Blog

BE MORE MUSK

by Catherine Donnelly.

21 February 2021

Elon Musk’s approach

Elon Musk is one of the world’s most famous entrepreneurs. He is a consummate industry disruptor, from electric cars to infrastructure to healthcare. How does he do this? He doesn’t start from how things are being done right now. He doesn’t get stuck in the ‘sunk costs’ fallacy that results in suboptimal architecture or unsuitable processes being used in his businesses. He doesn’t worry about what other people think.

Instead, he asks: how would we do this, if we were starting from scratch, to create a customer-focused product? The customer comes first, always. And then Musk starts from scratch and creates, and keeps improving upon, a customer-focused product.

The system is flawed

The first UK industry pensions conference which I attended had a panel session on alternative careers for pensions actuaries as the main event. The reason was the widespread closure of defined benefit (DB) pension schemes, the main source of work for pensions actuaries. I came away feeling rather down and quite cross – why are the pensions actuaries letting down society? Why are they giving up? Why are they letting defined contribution (DC) pension plans take the place of DB schemes, without a whimper?

The one thing which DB schemes do, which DC plans do not, is provide a lifelong income to their pensioners. For the average person, who will have neither a large amount of pension savings nor be buying financial advice, the value of this is incalculable. While working, they pay monthly contributions to their DB pension scheme. They are told how much monthly income they will receive during their retirement. Then, they get that income in retirement, paid monthly into their personal bank account, just like a salary. There are no decisions required from the member. This is a good thing.

People demonstrate time and time again that they don’t want to make pension-related decisions. Offered a range of funds to invest their DC pension contributions, over 90% of members choose the one designated as the default. Asked to decide on a contribution rate, most people choose whatever is labelled as the minimum rate. What else should they choose?

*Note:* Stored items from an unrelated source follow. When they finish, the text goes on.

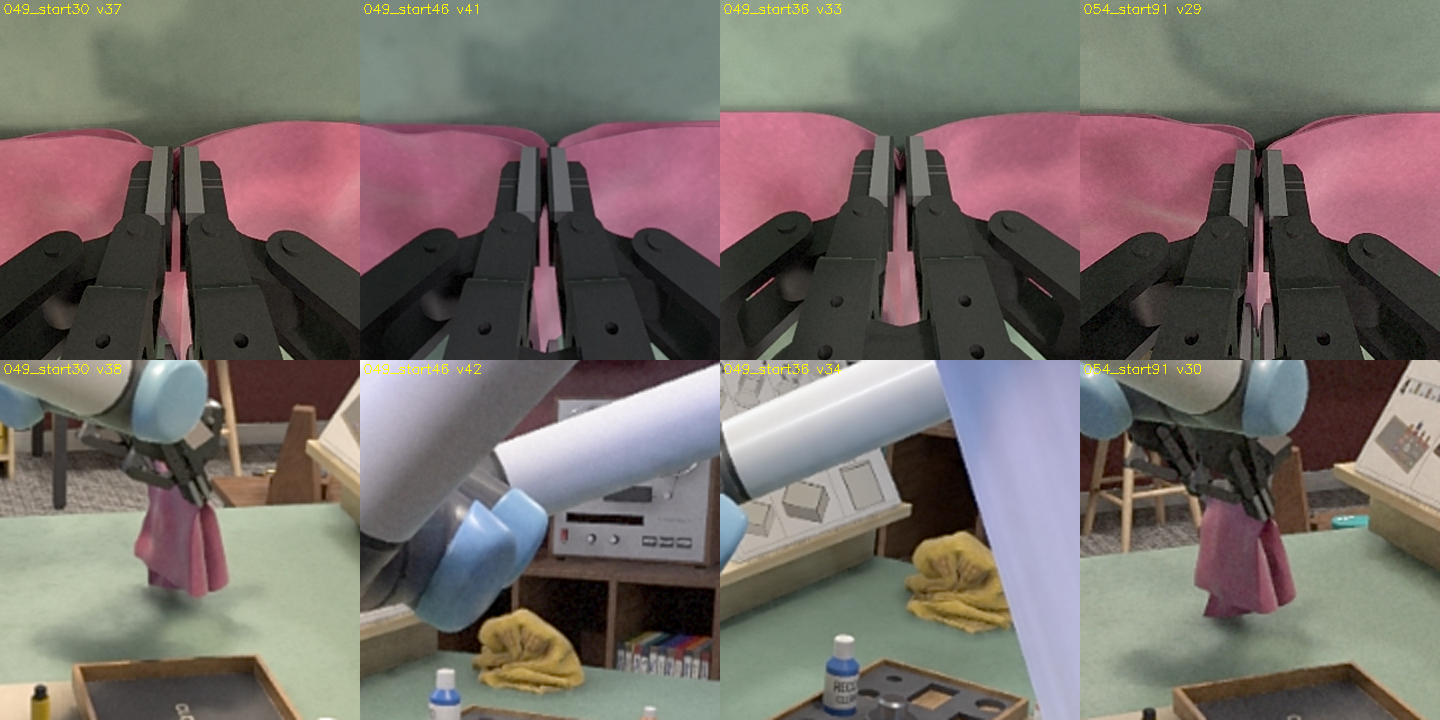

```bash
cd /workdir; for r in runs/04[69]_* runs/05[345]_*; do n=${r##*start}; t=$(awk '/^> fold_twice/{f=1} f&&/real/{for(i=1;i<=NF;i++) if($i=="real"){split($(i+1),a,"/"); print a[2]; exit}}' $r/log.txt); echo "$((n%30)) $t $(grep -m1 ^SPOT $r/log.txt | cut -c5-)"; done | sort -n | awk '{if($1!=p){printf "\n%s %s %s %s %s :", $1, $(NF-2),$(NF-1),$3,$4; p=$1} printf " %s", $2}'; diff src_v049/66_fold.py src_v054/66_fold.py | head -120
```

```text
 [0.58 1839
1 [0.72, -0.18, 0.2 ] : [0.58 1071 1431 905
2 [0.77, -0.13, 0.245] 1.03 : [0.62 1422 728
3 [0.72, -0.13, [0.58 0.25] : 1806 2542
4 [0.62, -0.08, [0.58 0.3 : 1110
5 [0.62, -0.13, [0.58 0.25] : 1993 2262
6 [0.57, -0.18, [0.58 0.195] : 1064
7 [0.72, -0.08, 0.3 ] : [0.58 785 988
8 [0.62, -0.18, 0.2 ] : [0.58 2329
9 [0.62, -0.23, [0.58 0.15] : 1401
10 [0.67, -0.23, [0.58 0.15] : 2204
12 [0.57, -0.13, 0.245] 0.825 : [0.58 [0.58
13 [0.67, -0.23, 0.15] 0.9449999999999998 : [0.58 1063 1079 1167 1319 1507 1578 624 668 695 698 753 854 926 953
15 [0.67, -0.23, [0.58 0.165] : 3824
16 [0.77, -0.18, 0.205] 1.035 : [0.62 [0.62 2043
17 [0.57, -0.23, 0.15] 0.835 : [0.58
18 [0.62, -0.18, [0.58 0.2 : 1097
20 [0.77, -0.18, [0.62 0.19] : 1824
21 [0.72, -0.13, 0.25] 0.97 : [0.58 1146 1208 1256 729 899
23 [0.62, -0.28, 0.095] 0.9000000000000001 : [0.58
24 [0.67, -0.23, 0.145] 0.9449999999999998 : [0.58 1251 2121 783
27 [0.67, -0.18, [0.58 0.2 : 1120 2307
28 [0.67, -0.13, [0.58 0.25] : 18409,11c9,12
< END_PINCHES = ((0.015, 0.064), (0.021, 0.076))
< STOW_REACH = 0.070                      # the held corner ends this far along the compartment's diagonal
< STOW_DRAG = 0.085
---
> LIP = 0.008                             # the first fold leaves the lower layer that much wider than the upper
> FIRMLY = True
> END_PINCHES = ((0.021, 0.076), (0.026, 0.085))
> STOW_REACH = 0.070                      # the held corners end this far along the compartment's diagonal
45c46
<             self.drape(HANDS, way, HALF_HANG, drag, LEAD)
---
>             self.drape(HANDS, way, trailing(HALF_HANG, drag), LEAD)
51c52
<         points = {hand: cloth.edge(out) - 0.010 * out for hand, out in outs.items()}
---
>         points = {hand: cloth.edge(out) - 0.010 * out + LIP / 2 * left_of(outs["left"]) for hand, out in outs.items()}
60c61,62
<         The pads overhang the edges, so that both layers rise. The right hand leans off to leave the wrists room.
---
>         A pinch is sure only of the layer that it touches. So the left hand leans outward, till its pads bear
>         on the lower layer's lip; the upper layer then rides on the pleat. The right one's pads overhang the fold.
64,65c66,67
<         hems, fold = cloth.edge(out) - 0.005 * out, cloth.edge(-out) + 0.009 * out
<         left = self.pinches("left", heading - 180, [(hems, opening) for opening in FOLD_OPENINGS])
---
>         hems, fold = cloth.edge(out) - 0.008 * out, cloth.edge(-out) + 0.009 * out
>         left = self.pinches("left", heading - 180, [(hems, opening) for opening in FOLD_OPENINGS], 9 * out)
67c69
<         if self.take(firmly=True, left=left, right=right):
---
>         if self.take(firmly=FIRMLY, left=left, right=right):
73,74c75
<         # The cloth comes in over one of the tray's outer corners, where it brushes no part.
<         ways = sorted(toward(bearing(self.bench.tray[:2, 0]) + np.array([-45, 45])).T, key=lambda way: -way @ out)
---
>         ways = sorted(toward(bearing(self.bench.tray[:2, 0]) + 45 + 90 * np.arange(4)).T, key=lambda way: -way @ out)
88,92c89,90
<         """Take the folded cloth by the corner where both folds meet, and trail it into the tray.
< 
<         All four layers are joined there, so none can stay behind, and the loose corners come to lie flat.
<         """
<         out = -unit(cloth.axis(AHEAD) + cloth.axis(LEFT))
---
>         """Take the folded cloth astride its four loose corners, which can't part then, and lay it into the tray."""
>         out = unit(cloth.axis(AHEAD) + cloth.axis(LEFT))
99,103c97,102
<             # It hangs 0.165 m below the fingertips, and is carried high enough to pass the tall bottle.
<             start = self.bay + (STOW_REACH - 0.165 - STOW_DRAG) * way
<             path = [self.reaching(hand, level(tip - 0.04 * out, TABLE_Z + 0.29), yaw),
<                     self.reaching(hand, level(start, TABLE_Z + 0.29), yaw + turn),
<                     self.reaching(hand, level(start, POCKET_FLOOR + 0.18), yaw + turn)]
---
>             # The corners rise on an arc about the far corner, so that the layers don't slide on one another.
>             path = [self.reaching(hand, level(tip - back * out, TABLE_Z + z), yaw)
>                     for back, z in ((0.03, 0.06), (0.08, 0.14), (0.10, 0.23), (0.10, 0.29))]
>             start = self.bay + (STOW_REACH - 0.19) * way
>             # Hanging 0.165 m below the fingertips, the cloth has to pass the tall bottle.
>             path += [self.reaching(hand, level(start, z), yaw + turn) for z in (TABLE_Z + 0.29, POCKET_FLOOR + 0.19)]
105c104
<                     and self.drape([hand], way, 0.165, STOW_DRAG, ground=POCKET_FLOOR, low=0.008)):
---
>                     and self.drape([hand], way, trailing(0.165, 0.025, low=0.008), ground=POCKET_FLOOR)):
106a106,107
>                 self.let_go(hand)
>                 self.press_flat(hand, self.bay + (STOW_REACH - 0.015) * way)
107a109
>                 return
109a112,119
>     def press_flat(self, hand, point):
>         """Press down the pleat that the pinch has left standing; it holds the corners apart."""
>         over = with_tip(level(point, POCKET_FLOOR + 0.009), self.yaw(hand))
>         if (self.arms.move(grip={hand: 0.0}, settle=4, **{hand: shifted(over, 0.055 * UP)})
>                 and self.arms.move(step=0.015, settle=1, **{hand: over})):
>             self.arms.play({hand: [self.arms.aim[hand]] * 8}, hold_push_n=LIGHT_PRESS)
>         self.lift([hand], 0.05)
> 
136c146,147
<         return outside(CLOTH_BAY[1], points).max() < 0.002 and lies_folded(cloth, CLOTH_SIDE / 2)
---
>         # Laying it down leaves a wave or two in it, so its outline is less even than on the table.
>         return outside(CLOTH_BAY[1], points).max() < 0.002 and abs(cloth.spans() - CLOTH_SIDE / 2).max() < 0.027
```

Education is not the answer. People should not be expected to be pension, longevity and investment experts. But this is exactly what the current DC system requires them to be. Any system which requires everyone to be an expert to understand it and then asks everyone to make decisions which even experts struggle to answer, is intrinsically flawed.
Asking a population to pay individually for financial advice is not the answer either. Most people will not pay for advice because they don’t know if it is worth paying for. They perceive that the interests of their advisor may not align with their own.

Neither may the funds and products they are investing in be run in their interests either. The objectives of the funds they can invest in are to achieve some target level of return, with a risk rating or warning attached. How can the average pension saver interpret this when their goal is to have enough money to live on in retirement?
Frankly, the pension system is exhausting for the person using it. It makes their brain hurt. They don’t understand what is meant by a pension. This isn’t surprising since the word “pension” can mean so many things. They don’t know what they should do. Why should they? The pensions system hasn’t been designed with their needs in mind. The questions they are asked just shouldn’t be asked of them.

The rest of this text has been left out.